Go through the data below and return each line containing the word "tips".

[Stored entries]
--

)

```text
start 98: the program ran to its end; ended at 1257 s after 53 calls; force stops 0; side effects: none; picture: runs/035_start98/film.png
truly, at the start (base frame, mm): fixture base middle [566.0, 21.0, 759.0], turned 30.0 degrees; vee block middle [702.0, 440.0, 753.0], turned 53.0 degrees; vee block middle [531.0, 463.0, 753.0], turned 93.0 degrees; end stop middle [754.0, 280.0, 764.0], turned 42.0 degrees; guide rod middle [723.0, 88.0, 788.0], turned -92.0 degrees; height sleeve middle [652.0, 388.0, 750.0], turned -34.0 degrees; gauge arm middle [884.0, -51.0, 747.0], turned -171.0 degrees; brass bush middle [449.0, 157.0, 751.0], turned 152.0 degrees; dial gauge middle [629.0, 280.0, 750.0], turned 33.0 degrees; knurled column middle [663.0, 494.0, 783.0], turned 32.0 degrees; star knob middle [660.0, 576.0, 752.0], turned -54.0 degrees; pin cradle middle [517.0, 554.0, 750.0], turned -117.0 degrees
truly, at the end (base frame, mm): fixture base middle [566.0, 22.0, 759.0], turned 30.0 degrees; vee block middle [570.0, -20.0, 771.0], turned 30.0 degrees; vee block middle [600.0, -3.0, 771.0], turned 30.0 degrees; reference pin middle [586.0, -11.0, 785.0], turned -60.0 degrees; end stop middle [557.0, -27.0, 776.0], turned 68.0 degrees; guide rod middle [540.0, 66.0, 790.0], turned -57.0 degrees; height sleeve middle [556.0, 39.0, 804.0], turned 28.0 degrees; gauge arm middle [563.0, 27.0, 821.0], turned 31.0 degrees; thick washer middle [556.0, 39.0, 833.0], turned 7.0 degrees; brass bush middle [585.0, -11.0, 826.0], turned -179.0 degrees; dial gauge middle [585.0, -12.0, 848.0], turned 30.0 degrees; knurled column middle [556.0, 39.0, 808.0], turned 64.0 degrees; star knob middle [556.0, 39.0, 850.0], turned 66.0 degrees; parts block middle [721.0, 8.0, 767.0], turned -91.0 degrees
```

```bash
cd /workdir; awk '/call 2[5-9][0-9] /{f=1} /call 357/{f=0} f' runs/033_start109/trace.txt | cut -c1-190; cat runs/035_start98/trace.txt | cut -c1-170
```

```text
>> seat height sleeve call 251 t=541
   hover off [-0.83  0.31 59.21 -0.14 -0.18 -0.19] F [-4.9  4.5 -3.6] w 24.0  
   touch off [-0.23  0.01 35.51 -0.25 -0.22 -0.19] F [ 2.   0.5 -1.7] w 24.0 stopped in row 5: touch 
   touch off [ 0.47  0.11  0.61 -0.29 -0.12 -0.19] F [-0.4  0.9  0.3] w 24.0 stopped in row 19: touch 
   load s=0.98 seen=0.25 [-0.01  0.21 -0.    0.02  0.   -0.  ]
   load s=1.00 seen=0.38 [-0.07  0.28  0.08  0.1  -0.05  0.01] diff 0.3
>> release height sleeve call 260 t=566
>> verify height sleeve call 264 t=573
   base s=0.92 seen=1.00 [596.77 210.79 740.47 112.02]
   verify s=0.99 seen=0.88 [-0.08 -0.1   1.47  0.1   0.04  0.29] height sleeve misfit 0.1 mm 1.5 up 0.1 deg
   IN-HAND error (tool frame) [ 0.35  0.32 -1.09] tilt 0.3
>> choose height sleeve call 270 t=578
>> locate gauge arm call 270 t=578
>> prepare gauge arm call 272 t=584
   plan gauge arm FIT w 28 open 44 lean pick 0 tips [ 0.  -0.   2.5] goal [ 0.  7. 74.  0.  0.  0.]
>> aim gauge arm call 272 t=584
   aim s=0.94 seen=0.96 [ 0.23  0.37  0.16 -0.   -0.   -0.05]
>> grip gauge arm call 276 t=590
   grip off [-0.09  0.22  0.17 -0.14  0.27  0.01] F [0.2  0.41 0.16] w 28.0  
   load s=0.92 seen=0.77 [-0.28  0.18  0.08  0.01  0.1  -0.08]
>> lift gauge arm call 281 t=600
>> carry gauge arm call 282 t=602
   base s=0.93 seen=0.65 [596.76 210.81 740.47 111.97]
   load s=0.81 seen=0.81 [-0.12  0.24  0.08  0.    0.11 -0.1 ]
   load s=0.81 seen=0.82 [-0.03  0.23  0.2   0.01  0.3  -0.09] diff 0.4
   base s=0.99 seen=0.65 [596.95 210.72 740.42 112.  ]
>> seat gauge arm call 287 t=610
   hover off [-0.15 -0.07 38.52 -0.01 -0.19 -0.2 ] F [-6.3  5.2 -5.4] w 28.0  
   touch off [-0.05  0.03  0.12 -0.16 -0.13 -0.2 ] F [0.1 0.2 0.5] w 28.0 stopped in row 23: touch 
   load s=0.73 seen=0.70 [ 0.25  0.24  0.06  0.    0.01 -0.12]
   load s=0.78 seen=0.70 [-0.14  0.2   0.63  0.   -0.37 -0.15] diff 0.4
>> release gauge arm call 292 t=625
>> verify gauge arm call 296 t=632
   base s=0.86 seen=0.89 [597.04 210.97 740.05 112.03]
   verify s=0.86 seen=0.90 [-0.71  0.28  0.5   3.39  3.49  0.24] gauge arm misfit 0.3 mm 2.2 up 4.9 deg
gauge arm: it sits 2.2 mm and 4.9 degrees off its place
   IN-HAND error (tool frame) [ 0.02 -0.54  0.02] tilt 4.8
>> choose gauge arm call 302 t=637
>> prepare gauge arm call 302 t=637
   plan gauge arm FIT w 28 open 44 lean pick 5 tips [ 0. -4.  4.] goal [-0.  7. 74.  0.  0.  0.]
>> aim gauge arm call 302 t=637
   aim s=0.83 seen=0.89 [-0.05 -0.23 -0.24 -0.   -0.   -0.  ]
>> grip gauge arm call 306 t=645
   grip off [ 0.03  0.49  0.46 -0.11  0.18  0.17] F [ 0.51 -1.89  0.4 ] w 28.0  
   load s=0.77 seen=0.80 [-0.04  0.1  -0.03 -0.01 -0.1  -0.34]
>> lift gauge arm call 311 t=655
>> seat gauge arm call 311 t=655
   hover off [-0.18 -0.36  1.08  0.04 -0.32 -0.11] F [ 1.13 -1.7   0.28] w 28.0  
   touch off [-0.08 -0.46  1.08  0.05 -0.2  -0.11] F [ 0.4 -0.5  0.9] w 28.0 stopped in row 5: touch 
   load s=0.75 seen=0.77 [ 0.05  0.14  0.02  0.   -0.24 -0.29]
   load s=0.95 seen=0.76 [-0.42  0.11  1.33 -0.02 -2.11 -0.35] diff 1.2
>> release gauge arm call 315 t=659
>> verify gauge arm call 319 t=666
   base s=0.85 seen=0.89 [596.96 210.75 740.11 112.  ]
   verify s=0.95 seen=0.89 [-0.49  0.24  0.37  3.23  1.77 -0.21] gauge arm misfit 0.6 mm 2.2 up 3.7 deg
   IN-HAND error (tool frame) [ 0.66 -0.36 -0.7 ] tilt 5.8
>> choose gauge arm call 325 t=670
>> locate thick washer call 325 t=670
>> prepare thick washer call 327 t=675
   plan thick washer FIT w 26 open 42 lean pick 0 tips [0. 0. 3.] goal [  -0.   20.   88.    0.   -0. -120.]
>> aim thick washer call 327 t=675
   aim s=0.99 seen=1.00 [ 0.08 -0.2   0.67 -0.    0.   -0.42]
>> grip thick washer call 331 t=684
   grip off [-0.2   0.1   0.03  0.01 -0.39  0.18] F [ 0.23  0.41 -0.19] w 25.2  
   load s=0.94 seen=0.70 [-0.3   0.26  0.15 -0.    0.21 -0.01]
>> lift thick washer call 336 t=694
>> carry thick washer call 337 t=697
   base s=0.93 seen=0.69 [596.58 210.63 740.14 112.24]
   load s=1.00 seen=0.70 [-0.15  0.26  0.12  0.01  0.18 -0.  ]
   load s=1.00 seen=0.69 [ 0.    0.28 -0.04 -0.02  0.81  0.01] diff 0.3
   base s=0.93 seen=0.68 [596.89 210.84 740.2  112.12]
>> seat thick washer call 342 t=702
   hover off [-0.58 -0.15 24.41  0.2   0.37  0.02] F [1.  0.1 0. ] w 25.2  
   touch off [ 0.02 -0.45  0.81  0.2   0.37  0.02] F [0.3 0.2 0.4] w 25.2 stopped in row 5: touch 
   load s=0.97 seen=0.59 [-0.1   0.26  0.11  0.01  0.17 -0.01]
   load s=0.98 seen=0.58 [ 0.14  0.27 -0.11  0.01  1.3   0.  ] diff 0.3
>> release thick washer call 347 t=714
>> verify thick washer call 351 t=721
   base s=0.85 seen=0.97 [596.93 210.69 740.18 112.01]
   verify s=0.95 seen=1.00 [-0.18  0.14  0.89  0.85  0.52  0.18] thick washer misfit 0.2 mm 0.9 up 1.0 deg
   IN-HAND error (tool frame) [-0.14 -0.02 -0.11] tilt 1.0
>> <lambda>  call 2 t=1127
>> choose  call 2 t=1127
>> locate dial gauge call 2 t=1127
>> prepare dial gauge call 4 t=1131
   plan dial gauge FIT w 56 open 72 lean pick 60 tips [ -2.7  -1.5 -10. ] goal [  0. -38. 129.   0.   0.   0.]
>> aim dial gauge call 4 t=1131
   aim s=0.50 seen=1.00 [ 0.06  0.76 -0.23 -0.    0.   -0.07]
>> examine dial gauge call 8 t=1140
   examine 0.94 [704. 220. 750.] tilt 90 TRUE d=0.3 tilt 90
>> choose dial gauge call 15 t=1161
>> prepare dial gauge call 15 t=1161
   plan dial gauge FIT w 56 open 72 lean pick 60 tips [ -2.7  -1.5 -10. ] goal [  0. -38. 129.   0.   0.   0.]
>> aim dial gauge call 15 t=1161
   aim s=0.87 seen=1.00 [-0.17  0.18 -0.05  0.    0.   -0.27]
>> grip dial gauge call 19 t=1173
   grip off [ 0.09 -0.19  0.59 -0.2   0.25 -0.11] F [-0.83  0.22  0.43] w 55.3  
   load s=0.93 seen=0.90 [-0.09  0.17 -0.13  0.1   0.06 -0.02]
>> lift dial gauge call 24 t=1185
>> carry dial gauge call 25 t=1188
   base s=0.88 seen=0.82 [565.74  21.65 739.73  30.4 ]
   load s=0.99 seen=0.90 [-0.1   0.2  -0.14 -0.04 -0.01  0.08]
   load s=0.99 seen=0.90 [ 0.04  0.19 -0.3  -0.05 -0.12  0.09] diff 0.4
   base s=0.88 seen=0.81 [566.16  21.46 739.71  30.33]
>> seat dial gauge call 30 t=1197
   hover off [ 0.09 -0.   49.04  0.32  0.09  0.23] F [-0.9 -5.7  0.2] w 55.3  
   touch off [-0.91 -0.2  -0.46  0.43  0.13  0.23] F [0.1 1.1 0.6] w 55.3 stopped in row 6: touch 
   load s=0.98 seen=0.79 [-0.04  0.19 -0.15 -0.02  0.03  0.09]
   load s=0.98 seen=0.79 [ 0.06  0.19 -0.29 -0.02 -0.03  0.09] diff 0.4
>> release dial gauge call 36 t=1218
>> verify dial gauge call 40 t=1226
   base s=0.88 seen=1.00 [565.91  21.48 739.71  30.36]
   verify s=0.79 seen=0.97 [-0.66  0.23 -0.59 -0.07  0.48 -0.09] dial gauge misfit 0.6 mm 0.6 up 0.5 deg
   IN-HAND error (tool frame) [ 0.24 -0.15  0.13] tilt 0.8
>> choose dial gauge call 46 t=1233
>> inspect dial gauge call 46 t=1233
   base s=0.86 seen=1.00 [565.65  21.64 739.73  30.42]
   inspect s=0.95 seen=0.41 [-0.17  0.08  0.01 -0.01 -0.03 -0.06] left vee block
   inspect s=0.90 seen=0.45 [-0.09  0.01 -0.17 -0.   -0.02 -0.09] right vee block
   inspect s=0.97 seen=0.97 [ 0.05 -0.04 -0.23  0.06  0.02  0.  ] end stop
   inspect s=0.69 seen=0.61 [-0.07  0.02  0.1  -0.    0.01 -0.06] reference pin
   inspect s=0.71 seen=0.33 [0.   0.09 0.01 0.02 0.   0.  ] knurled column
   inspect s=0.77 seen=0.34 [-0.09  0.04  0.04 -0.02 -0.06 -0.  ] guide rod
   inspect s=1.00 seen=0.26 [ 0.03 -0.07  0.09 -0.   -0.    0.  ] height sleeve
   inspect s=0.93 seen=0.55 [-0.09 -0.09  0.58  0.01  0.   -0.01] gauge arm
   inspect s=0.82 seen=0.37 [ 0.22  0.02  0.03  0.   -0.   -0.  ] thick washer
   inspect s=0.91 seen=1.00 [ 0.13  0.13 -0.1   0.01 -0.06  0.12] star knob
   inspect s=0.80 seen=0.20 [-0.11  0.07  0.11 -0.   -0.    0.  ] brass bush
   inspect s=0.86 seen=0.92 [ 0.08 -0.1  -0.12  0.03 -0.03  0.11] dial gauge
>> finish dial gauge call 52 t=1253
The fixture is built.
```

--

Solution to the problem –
   plan gauge arm FIT w 28 open 44 lean pick 0 tips [ 0.  -0.   2.5] goal [ 0.  7. 74.  0.  0.  0.]
   plan gauge arm FIT w 28 open 44 lean pick 5 tips [ 0. -4.  4.] goal [-0.  7. 74.  0.  0.  0.]
   plan thick washer FIT w 26 open 42 lean pick 0 tips [0. 0. 3.] goal [  -0.   20.   88.    0.   -0. -120.]
   plan dial gauge FIT w 56 open 72 lean pick 60 tips [ -2.7  -1.5 -10. ] goal [  0. -38. 129.   0.   0.   0.]
   plan dial gauge FIT w 56 open 72 lean pick 60 tips [ -2.7  -1.5 -10. ] goal [  0. -38. 129.   0.   0.   0.]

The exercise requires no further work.